If code allows for a 5% voltage drop in a 120V line, then you’ll see fluctuations between 114 volts and 120 volts depending on the load. That’s completely unacceptable for hi-fidelity sound. You want that voltage sitting at 120 constant and not budging an inch. Sure, a good power supply will minimize the effects of voltage fluctuations but why would you want to deal with that hurdle if you don’t have to? Make it as easy as possible for your equipment to perform, which means going well beyond what a code book would tell you. 

Your advice with a dedicated line is spot on, however, it won’t fix problems upstream of your panel such as a loose lug on the meter socket. There are other things going on outside of my audio system that strongly indicates a poor ground or bad neutral connection.

I could pull a dedicated line, I could buy a filter, I could buy a regenerator, and I probably will some day, but there has to be a better method than “just try whatever and see what helps.” If you can diagnose the problem properly, then you can apply focused solutions which saves time, money and headaches.
Early in 2020, on the recommendation of my electrician and @jea48, I contacted our Power Company and requested a power quality analysis. They installed a special meter and downloaded weekly readings for a month. It resulted in some repairs to our service, and to neighbors’ service. One repair improved voltage consistency. 

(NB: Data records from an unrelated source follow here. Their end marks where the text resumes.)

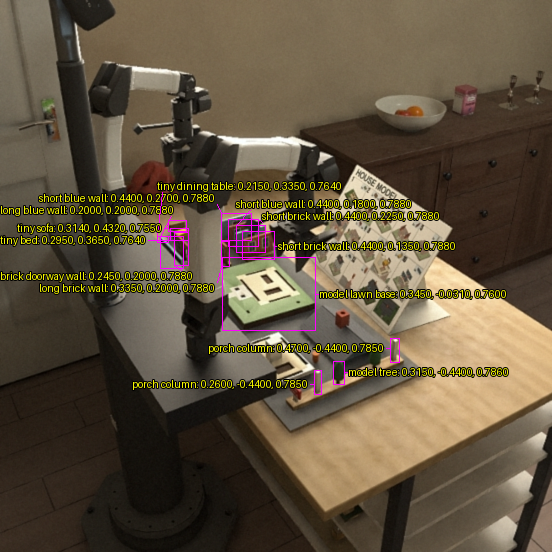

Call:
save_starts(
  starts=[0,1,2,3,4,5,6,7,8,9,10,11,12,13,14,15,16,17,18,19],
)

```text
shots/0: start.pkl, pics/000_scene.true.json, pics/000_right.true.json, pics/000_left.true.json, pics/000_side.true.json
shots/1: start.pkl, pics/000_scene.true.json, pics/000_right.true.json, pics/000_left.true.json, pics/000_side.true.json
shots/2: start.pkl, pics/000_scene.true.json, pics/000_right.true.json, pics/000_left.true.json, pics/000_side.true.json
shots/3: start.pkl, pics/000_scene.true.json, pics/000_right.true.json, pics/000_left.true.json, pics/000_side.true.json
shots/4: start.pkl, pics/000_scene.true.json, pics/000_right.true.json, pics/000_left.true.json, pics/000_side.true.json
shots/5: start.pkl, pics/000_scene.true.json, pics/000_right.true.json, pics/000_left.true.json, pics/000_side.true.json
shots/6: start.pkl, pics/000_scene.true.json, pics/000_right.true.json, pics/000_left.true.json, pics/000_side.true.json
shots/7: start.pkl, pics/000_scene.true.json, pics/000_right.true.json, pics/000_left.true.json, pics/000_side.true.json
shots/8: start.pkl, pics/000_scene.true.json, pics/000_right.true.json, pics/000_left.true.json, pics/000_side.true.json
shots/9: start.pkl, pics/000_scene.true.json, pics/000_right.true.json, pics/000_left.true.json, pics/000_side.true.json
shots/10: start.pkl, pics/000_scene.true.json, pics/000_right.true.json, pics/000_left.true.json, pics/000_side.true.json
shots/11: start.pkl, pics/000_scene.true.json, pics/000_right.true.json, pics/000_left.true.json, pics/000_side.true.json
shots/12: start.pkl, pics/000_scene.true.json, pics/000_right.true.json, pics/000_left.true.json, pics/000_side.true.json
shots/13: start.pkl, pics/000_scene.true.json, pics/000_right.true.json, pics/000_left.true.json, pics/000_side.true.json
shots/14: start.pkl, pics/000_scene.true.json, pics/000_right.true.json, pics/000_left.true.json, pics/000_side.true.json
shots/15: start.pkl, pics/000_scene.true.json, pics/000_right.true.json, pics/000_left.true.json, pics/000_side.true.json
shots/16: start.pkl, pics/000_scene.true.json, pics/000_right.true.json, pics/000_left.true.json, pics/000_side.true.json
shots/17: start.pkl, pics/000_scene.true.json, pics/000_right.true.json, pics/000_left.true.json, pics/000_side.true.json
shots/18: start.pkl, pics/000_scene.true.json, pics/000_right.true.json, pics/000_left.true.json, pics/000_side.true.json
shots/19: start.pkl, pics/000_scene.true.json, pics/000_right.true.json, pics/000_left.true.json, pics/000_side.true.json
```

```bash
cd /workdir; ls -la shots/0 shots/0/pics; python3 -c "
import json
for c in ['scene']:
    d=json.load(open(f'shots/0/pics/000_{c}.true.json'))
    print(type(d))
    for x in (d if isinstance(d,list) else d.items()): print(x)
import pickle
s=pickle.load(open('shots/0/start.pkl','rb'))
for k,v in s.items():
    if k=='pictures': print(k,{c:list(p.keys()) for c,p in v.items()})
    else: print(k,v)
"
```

It was free. Well worth investigating.
Besides poor audio quality, two examples of what I’m experiencing are:

1) Playing music with bass at low to moderate levels causes dimming lights.
2) Slowly walking on a treadmill causes the lights in the room to substantially dim with each foot step.

I’ve had electricians tell me that the best way to wire things is to have the lights and outlets on separate circuits so that things like treadmills don’t dim the lights, but there’s just no way a slow paced walk on the treadmill is pulling down the voltage that much on a normally functioning electric service. The problem seems to affect the whole house which makes me think it’s upstream of my panel. I’ve had all the lugs in my panel tightened and I even dug up the top of the ground rod to verify it’s connected and it is.